For each transcript from31 the CpG/non-CpG label was assigned in a way described above. P-values were calculated for 6 different DeepZ thresholds (all predictions and conservative) using KS-test. After that they were adjusted for multiple testing (FDR). Reinitiation rate plots were generated via custom R scripts.

UMAP clustering of Z-flipons based on omics vectors

In our study, we aimed to visualize all predicted Z-DNA regions using a UMAP two-dimensional embedding. For each interval, we extracted the omics representation and then computed the intensity (number of non-zero base pairs in every interval) of every feature within these intervals. Subsequently, we normalized the mean of each feature across each organism. The vectors derived from these calculations were utilized as feature vectors for the subsequent UMAP analysis. For the UMAP projection, we employed the Manhattan metric and selected 55 nearest neighbors to ensure a connected representation using a seed value of 42. All other parameters were set to their default values.

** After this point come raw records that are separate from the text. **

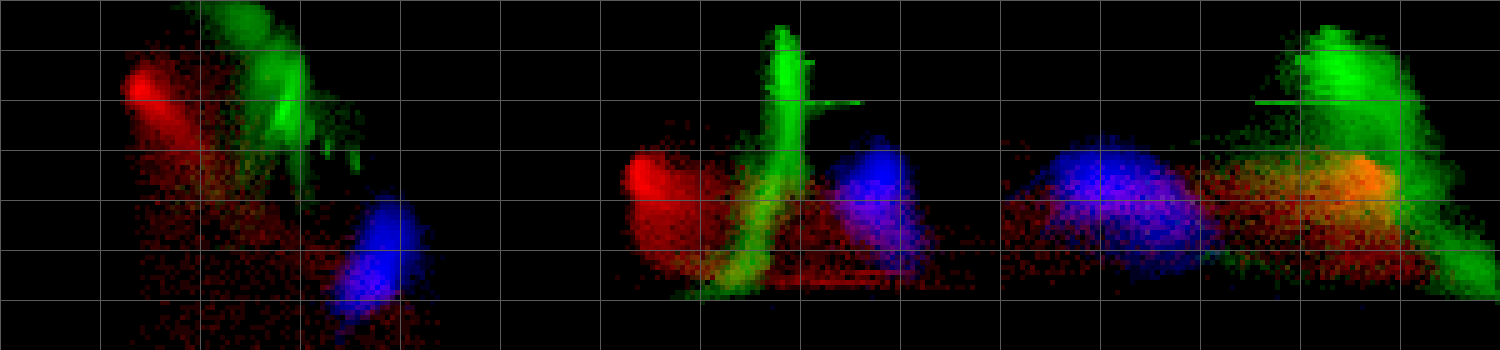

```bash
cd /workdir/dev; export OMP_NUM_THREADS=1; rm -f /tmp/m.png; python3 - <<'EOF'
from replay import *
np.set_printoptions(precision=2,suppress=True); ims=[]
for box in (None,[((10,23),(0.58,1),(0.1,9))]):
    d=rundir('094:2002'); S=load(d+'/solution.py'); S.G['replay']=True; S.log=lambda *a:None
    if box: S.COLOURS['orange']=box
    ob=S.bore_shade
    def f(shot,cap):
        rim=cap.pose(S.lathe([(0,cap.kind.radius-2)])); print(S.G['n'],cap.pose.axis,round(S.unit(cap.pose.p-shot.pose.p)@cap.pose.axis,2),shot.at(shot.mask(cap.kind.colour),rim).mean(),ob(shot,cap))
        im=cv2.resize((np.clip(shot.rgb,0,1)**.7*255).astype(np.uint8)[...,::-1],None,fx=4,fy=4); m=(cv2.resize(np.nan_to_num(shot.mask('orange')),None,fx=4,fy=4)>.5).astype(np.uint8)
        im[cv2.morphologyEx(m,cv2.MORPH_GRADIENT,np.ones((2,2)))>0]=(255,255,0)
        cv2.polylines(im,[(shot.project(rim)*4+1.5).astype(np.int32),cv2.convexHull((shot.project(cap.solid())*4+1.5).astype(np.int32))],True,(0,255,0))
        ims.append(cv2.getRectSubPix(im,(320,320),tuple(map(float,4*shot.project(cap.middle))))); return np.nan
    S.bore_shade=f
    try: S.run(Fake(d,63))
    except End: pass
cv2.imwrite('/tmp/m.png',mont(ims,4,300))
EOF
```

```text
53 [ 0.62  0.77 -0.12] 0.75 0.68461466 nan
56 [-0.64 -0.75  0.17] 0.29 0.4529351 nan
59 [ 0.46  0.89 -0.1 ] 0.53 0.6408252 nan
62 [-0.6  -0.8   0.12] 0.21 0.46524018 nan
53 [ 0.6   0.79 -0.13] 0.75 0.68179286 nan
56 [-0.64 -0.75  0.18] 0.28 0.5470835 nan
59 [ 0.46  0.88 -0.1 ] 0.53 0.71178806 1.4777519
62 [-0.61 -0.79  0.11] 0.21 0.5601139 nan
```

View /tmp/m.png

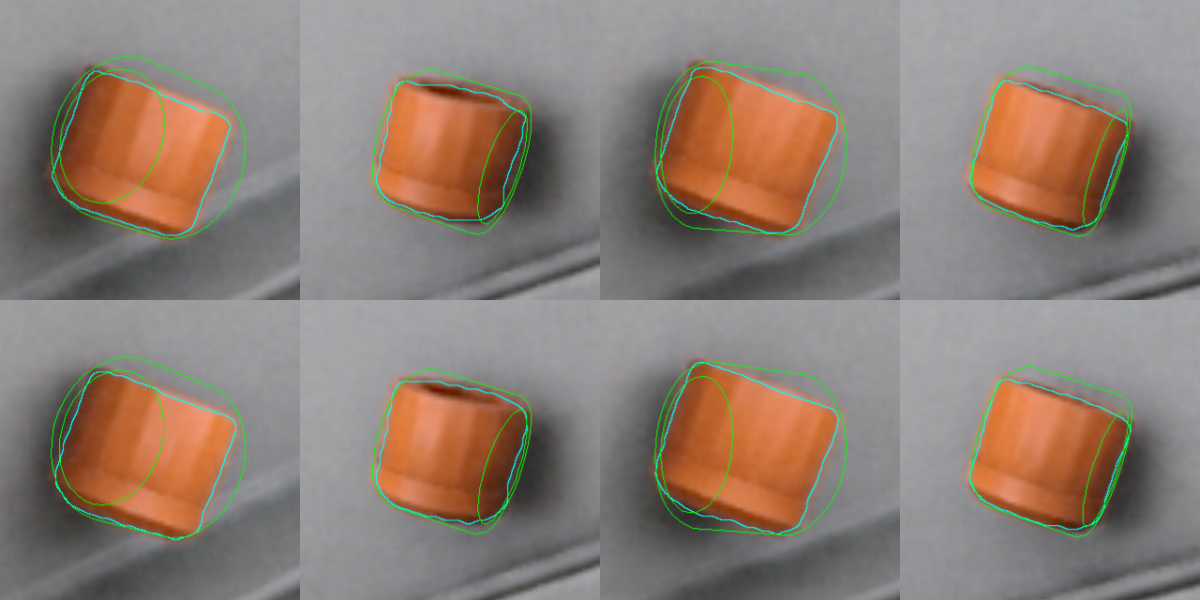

For segmenting the Z-DNA regions represented in the UMAP, we applied the Leiden clustering method based on signal intensities. A resolution parameter of 0.25 was chosen for this purpose. The same approach was used to identify the central cluster in the UMAP, but with a higher resolution setting of 1.

To identify distinguishing features of a cluster, we compared the mean and variance of every feature both within and outside each cluster, utilizing Z-statistics. A high Z-statistic indicated that a feature was representative of that particular cluster.